The Rise—and Fall—of Theodore Roosevelt
The most interesting man to ever be president is also a cautionary tale
Because I value my free time less than others, I just finished reading a three-part biography of Theodore Roosevelt by Edmund Morris. The first volume, The Rise of Theodore Roosevelt, won both the Pulitzer Prize for Biography and the National Book Award in Biography in 1980. The series is a monumental achievement of history and biography that chronicles the life of a man who was probably the most interesting man to ever become president of the U.S.
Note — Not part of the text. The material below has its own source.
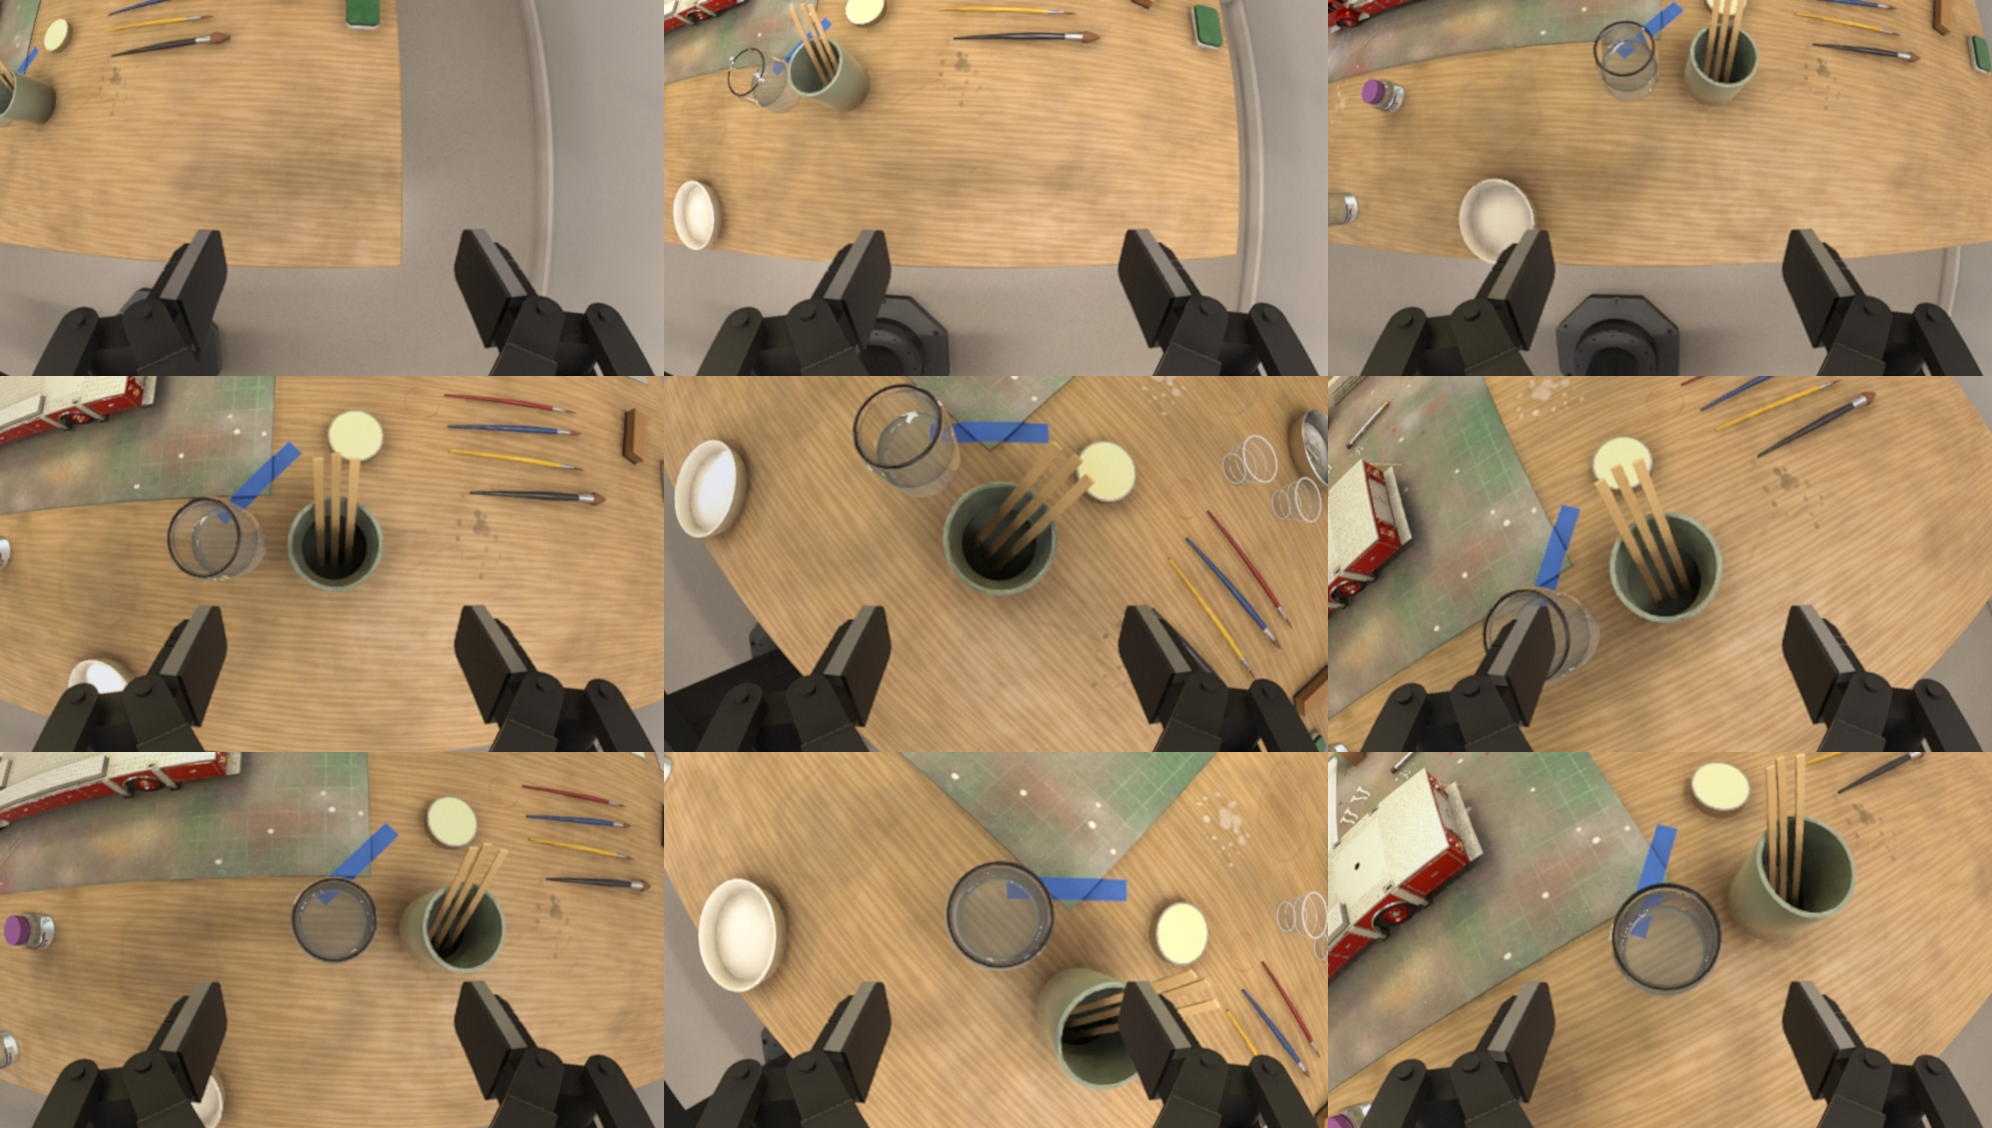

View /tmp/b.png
Roosevelt was born to a wealthy family in Manhattan just before the Civil War. One of his first memories was viewing the funeral procession of Abraham Lincoln pass below his balcony. Roosevelt was a sickly boy who suffered regular bouts of illness and debilitating asthma. But unlike other chronically ill people, he never succumbed to depression over the state of his body. Instead, he pushed himself hard as a child to overcome disease and to develop himself into a strong young man. Roosevelt was equally determined to learn anything he could about the world around him. To that end, he spent hours reading in his family library and exploring the outdoors. Poor vision helped him develop an acute sense of hearing, which he used to great effect to listen to and catalog the bird sounds he heard whenever he ventured into the woods.
His upbringing was both unusual and loving. Because his father was so wealthy, Roosevelt was able to travel extensively in Europe with his family. As a result, by the time Roosevelt became president, he had already been overseas something like three or four times, often spending long stretches of time in Europe. He was also partially educated in Germany by a family who appreciated his talents and pushed him to develop as a mature young thinker and writer. By all accounts, that education helped: Roosevelt studied for and passed the Harvard entrance examinations, despite receiving no formal education.
Toward the end of his years at Harvard, Roosevelt married one Alice Lee, and moved with her back to Manhattan, where he began attending classes at Columbia Law School. After class, Roosevelt walked across town to the library to research his first professional book, The Naval War of 1812. (Roosevelt had previously written a shorter, more amateurish book on birds.) The end result of this labor was a book that was considered to be the definitive history of the naval war in 1812 for the next century.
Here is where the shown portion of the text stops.